I am thankful for the opportunity I have to spend the day with friends and family. I have had a blessed week already. On Tuesday, I had the pleasure of helping my cousin, a professor on the East Coast, with a student paper. I was so happy to be asked to help her with some APA style questions. I am starting to really see my life come into focus these days. The work load is a challenge for me, but God has made a way for me, and He is blessing me with blessings beyond blessings. I cannot even describe the way I feel today, just in knowing that I am doing the very thing I have wanted to do, desired to do, and waited so long to do. God has honored my prayer to become a professor, and now after so many years, I am able to do this amazing and wonderful work. He is amazingly good to me. He is so very, very good!
Moreover, as I think about all that I have to be thankful this good day, I must remember to say that I am thankful for His gracious provision. He has made a way for me to work almost full-time and still complete my research. Yes, I am pushed, pulled, and poured out most days, but God be praised, I am content to be where I am. He has made a way for me, and that way is not easy, for sure. It is difficult. It is a challenge. But, through it all, it is His desire for me, and I can sense it. I can feel His good pleasure when I do it. I know that I am where I belong, right here and now, and while I may grumble a bit about being in Phoenix and not someplace else, in truth, I am very happy to be in the palm of my Lord’s hand, and to know that He has me so well-covered this good, good day.
Work aside, I am playing some (as in kicking back and enjoying the blessed rest). Yesterday, I spent the afternoon shelling out another $100 for Lenny (my goldfish). I have been vacillating over a tank upgrade for six months now, and finally was pushed to do something about it. Since Saturday, he has been bottom sitting (the term used when a goldfish spends most of its time laying on the gravel at the bottom of the tank). Bottom sitting is often the result of overfeeding, an imbalance in the water’s PH or illness, among other things. Lenny appears fine. He swims and then sits for a time. I have followed the Goldfish Guide to the tee, and the only thing left to do is to give him more swim room. He is stressed and not ill (as far as I can tell).
I rarely invest in myself. I mostly spend money on other people, and it is not as if I have a lot of money to spend, but there are just times when one has to make decisions, and sometimes those decisions, come at a cost.
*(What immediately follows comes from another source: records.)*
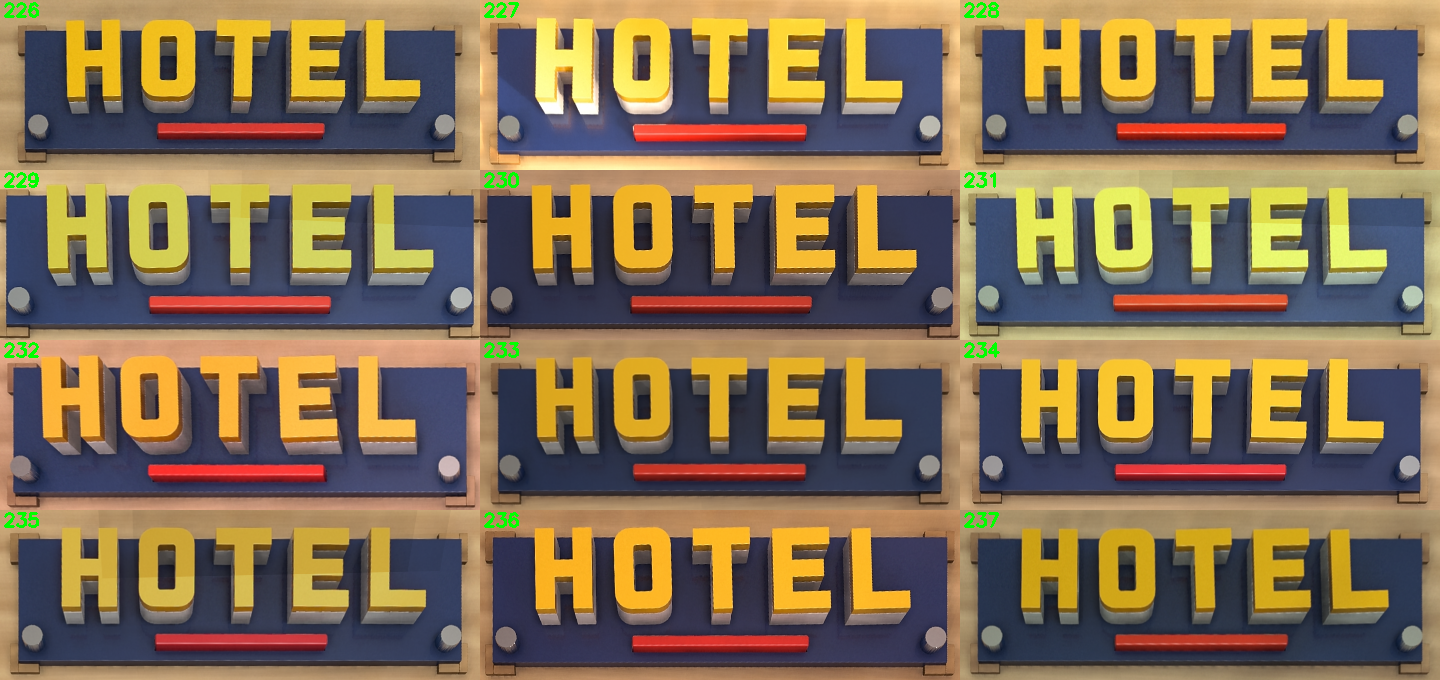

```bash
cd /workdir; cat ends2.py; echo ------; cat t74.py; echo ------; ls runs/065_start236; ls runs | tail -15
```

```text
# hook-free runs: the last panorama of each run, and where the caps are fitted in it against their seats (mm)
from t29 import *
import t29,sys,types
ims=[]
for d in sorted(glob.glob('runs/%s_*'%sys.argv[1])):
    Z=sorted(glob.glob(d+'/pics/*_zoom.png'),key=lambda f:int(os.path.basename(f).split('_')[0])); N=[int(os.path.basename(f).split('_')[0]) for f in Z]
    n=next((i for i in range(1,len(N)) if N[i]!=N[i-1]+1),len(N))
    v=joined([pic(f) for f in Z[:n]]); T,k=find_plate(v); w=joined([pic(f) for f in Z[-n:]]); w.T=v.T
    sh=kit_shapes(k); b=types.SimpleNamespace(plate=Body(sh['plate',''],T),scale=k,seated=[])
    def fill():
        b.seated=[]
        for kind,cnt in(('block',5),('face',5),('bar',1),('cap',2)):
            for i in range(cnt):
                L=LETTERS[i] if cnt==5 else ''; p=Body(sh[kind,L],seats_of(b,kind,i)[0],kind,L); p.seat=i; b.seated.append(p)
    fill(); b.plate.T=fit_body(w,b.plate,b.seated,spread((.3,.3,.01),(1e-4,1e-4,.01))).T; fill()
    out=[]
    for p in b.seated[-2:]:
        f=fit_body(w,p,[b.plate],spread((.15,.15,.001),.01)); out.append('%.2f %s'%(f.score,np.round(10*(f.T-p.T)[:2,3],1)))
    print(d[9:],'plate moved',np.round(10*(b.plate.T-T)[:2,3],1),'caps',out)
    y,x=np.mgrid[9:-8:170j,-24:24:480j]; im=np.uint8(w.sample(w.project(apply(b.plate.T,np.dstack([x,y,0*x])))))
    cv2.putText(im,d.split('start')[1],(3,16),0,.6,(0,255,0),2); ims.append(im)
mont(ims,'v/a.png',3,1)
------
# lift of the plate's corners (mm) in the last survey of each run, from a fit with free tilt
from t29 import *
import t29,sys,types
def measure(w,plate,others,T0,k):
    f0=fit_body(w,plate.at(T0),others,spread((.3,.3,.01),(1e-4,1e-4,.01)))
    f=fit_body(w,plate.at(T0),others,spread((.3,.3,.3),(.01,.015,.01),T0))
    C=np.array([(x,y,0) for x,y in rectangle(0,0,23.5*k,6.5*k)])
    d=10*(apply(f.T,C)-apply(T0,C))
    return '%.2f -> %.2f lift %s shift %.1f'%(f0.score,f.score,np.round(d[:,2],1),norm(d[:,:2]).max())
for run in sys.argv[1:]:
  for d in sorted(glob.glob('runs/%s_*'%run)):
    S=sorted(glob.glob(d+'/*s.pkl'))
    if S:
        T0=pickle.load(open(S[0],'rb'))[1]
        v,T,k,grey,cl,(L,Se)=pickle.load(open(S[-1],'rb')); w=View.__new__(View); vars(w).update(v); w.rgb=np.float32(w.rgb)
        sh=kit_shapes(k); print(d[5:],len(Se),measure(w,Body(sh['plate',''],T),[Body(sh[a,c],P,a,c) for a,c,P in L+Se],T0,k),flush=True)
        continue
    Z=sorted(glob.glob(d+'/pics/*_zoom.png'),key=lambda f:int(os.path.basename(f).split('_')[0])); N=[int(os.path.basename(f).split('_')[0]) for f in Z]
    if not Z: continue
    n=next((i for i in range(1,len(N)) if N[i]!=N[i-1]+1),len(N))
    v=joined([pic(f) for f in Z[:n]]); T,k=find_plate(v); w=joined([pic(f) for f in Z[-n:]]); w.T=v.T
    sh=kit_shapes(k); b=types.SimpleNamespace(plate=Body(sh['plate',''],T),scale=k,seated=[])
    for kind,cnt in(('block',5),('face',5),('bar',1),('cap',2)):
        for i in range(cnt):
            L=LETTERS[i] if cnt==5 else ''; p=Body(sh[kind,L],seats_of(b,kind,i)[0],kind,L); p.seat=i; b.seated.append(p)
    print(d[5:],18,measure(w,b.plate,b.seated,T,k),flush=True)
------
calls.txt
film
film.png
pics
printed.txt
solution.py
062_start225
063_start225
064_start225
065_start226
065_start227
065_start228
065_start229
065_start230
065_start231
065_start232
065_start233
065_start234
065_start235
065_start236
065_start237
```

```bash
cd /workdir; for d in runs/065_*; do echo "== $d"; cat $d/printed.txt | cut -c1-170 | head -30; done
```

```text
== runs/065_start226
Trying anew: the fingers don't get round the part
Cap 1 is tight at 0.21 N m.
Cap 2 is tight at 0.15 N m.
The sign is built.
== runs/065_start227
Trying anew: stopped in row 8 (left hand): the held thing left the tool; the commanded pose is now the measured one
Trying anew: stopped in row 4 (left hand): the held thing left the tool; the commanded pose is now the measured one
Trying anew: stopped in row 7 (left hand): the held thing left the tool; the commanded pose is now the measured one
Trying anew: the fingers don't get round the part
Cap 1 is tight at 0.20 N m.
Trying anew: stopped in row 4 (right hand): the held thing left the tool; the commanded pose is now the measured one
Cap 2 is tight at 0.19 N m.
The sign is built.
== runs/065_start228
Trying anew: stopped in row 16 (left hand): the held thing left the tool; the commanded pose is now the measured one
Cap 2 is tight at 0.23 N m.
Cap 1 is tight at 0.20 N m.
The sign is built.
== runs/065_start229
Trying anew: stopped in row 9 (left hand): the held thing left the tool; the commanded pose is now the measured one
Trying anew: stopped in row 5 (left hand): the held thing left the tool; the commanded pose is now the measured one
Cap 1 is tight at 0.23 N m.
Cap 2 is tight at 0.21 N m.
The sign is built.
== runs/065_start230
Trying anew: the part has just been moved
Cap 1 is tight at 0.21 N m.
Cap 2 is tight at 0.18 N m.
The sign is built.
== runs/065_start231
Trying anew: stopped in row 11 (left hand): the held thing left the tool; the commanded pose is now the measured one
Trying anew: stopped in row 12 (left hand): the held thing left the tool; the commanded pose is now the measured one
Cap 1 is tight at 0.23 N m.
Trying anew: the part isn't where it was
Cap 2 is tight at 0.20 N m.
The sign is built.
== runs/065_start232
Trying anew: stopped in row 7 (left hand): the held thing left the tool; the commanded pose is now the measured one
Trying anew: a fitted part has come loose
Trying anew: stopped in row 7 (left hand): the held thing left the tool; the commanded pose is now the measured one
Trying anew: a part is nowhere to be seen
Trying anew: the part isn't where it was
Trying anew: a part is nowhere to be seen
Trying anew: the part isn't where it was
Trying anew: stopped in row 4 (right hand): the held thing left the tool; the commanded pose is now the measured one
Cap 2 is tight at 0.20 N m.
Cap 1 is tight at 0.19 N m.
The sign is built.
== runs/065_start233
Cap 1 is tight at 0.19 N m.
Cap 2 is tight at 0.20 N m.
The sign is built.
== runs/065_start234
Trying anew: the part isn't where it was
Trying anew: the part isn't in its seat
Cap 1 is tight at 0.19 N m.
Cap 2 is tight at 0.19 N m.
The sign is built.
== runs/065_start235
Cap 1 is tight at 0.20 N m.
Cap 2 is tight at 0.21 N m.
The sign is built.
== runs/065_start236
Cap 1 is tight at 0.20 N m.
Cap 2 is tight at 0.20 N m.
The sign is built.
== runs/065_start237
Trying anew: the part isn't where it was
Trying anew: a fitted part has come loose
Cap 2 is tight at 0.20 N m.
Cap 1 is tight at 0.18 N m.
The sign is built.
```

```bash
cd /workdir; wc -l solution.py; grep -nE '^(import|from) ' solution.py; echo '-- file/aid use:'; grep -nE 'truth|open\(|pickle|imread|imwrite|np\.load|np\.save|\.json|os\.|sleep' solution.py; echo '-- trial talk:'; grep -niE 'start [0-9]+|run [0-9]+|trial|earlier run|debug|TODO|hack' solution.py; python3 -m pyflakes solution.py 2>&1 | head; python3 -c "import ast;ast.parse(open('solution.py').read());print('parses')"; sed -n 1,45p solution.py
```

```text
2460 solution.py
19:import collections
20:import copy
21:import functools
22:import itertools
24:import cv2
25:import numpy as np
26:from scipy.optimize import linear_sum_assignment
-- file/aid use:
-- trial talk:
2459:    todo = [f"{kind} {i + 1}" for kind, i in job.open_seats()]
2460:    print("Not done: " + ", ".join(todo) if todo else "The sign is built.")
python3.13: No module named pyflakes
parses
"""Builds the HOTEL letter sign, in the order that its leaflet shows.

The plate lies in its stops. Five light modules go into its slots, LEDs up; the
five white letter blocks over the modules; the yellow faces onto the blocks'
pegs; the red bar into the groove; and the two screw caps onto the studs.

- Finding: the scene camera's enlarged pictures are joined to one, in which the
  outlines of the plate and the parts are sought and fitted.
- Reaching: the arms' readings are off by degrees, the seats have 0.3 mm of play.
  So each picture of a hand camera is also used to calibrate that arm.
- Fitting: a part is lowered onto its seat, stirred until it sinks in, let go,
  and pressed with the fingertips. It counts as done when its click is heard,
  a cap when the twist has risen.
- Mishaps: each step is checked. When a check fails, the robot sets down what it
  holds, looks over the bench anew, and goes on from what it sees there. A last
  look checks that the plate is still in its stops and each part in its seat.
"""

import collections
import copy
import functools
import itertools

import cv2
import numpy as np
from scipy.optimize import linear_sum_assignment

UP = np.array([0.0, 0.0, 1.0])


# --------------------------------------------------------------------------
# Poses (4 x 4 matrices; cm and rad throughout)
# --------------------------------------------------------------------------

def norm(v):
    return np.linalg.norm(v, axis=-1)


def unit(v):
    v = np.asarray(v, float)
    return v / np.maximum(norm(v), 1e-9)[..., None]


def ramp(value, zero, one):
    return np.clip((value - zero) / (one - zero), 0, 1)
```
It is a great day to give thanks to the Lord. I am blessed, favored, and safely living under His banner of sufficiency and provision. I give all thanks to my God and my King this good, good day. Everything I have is because of His grace, thus, I can take no credit in anything I have done. This is a good day to bring the Lord of the Harvest all our first-fruits, all our bounty. I rejoice with the family of God as we celebrate His blessed provision, and as we remember His goodness toward us, His grace and His mercy, and His constant friendship and love. He is good, so very good. All the time, He is good. He is good — all the time!